Some folks think this has something to do with the coming of spring, or the vernal equinox. The spring equinox is the moment when the sun crosses the equator on its way north, signaling the end of winter in the Northern Hemisphere and the start of it in the Southern Hemisphere. That happens this year, in the Northern Hemisphere at least, on March 20.
But why would brooms start standing at attention just now, weeks before the actual date? Because people are trying to balance their brooms just now, that's why. I had visions of brooms worldwide jumping simultaneously upright, but since mine didn't that couldn't be it.
If you try to balance an old broom, like the one I use to chase my mean duck into the pond, it won't work; it's the wrong shape. If you use a new broom that still has a straight bottom, it's not hard to get it to stand upright. Here are explicit instructions, if you're interested, but it took about two seconds for mine to hop to it.
The more interesting - and much older - Case of the Balancing Whatever is the egg, which is the classic item to try to balance around the equinox, especially if one believes that the forces of the solar system are perfectly in balance at this time of year.
It's thought that the Chinese were the originators of spring egg balancing, possibly because of the egg's obvious connections to the life, newness and fertility that accompany springtime. It really would be cool if such a perfectly oval object were able to miraculously balance only at this time of year.
Many cultures celebrate the egg at this time of year, not least the Western tradition of hiding Easter eggs (even if most of them are plastic in the United States).
Hence a real scientist's attempt to shed light on the practice of egg balancing in 1984. Apparently, no one since has found it necessary to officially replicate the experiment of Frank D. Ghigo, because his is the first and last I could find.

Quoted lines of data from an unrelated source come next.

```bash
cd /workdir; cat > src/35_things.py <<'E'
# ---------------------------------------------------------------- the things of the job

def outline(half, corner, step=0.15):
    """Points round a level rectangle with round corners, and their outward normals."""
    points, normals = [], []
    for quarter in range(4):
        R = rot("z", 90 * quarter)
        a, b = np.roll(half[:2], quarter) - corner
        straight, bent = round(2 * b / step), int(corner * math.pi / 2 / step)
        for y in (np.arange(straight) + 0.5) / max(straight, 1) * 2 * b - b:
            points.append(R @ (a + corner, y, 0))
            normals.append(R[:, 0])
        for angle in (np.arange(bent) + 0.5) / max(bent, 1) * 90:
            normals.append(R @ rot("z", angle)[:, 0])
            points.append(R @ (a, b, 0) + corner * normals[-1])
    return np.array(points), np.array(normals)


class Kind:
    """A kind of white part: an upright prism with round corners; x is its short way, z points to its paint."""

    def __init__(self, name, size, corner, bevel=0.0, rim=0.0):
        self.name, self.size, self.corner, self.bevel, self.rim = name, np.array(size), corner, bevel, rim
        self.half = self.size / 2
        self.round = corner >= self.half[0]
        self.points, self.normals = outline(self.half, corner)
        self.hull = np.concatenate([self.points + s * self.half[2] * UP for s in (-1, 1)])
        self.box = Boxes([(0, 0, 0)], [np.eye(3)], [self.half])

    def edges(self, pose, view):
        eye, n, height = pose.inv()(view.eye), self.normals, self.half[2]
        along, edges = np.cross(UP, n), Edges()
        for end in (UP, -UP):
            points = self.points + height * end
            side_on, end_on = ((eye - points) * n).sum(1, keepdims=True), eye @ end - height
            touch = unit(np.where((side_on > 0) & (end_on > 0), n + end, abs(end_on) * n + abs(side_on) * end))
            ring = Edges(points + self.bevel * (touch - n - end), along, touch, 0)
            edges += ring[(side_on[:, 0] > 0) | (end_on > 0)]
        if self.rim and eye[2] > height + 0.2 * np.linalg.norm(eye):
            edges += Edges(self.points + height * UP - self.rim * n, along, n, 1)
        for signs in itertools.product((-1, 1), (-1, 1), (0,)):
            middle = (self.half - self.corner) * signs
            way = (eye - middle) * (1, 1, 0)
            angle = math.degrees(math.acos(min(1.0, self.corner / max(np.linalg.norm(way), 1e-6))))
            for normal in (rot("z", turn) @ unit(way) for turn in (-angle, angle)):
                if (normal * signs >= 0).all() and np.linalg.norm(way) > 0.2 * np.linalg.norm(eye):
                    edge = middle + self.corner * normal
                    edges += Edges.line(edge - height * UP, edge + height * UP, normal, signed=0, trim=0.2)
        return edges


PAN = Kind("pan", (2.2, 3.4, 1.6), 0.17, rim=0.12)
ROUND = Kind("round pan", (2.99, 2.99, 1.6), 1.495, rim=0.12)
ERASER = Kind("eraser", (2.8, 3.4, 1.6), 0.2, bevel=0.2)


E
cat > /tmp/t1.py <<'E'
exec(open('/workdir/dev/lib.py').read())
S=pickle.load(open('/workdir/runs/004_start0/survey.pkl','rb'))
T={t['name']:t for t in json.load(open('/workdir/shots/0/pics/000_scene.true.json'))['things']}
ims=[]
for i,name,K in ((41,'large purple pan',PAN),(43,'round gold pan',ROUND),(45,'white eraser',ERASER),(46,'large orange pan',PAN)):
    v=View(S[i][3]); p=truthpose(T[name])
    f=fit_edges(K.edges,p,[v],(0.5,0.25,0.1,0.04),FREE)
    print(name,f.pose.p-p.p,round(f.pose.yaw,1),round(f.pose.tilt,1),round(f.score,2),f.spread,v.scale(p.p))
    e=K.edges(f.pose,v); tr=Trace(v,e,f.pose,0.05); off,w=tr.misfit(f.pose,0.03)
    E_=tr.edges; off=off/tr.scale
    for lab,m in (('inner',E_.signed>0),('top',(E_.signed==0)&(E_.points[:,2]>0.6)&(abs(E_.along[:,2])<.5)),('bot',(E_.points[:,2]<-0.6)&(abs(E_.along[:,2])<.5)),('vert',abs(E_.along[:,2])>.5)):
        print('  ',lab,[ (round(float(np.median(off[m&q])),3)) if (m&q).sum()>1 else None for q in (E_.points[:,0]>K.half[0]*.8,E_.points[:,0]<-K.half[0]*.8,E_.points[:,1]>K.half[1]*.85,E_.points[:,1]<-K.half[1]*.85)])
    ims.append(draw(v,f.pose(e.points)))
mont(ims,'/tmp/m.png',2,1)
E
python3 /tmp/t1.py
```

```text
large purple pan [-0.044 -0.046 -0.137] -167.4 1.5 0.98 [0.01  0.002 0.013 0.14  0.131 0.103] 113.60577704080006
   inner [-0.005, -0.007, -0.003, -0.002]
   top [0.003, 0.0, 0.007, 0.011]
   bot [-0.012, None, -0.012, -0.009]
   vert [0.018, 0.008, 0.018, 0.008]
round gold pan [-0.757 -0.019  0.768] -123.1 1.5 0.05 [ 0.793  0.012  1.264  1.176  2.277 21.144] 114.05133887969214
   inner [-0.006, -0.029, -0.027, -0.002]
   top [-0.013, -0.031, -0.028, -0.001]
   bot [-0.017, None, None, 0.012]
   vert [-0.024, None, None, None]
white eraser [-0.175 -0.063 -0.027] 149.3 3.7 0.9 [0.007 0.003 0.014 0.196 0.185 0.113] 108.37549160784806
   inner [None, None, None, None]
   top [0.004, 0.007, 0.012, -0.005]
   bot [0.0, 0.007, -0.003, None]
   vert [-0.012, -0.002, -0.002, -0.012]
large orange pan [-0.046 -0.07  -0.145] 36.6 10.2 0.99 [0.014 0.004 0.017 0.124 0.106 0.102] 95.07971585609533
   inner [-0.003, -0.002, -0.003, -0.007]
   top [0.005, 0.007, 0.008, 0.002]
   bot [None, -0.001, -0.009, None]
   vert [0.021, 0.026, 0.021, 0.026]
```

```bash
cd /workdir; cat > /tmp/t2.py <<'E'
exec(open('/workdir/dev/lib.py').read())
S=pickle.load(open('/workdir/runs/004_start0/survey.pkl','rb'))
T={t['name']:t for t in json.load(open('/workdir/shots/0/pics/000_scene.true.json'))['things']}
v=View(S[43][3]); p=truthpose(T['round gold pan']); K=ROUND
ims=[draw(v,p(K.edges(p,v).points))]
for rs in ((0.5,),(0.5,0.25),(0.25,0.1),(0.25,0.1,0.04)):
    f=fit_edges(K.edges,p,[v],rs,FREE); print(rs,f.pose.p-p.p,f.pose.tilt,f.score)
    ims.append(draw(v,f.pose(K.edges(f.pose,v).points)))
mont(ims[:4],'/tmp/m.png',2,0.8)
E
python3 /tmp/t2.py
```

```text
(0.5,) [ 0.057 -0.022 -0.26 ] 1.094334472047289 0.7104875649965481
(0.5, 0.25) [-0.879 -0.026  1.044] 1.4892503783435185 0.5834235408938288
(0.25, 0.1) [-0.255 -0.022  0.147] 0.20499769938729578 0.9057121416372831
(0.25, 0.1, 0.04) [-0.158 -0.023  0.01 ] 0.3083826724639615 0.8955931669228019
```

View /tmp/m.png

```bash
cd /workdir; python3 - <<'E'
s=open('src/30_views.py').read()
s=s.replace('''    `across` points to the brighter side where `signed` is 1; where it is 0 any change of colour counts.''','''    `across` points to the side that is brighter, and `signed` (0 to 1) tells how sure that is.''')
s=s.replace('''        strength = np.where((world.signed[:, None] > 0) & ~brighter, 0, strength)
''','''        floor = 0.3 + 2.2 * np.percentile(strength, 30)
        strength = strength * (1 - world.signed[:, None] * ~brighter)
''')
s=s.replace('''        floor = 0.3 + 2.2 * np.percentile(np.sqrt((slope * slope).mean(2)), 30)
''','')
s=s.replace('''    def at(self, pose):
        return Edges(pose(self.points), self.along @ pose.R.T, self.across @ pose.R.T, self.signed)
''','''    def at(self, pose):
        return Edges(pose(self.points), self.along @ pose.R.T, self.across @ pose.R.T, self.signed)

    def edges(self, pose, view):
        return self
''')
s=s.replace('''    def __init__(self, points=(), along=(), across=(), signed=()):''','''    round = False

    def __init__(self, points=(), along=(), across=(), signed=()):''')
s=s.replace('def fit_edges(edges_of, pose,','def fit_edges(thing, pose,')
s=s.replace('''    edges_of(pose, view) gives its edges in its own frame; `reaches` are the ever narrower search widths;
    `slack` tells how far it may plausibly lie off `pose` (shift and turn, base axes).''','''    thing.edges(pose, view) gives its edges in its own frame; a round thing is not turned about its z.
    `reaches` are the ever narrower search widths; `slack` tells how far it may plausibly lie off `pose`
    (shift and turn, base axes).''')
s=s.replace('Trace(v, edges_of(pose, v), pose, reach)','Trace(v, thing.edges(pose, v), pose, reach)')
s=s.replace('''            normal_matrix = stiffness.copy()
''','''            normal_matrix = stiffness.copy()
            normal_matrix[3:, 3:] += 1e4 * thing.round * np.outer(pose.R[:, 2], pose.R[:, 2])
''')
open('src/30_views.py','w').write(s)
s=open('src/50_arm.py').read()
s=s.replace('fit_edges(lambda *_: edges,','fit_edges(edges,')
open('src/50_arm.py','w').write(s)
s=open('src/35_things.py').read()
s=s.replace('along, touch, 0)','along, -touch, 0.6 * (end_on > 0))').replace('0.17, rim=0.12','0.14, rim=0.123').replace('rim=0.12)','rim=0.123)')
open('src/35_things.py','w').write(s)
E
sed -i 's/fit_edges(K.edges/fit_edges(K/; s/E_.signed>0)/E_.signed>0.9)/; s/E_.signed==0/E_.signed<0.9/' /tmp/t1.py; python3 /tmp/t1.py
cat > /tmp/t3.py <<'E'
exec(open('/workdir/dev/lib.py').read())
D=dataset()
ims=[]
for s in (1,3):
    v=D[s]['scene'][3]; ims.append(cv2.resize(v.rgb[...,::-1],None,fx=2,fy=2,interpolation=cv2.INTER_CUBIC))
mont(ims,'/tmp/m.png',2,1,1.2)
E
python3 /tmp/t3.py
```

Ghigo took four dozen eggs, which he tried to balance on their larger ends between Feb. 27 and April 3, 1984, according to a 1987 Associated Press article in The Victoria Advocate.
Indeed, he was able to balance some of them every day of the experiment. His success at balancing the eggs did increase as time went on, though Ghigo put it down to having so much egg-balancing practice.
"The upshot is that, as far as I can tell, there isn't too much relationship between astronomical phenomena and balancing eggs. It is basically a function of the shape of the egg and the surface," Ghigo told the AP.
As for all of the broom/egg balancers out there: If you could manage to balance your broom on the pointy end or a plastic egg, now that really would be something.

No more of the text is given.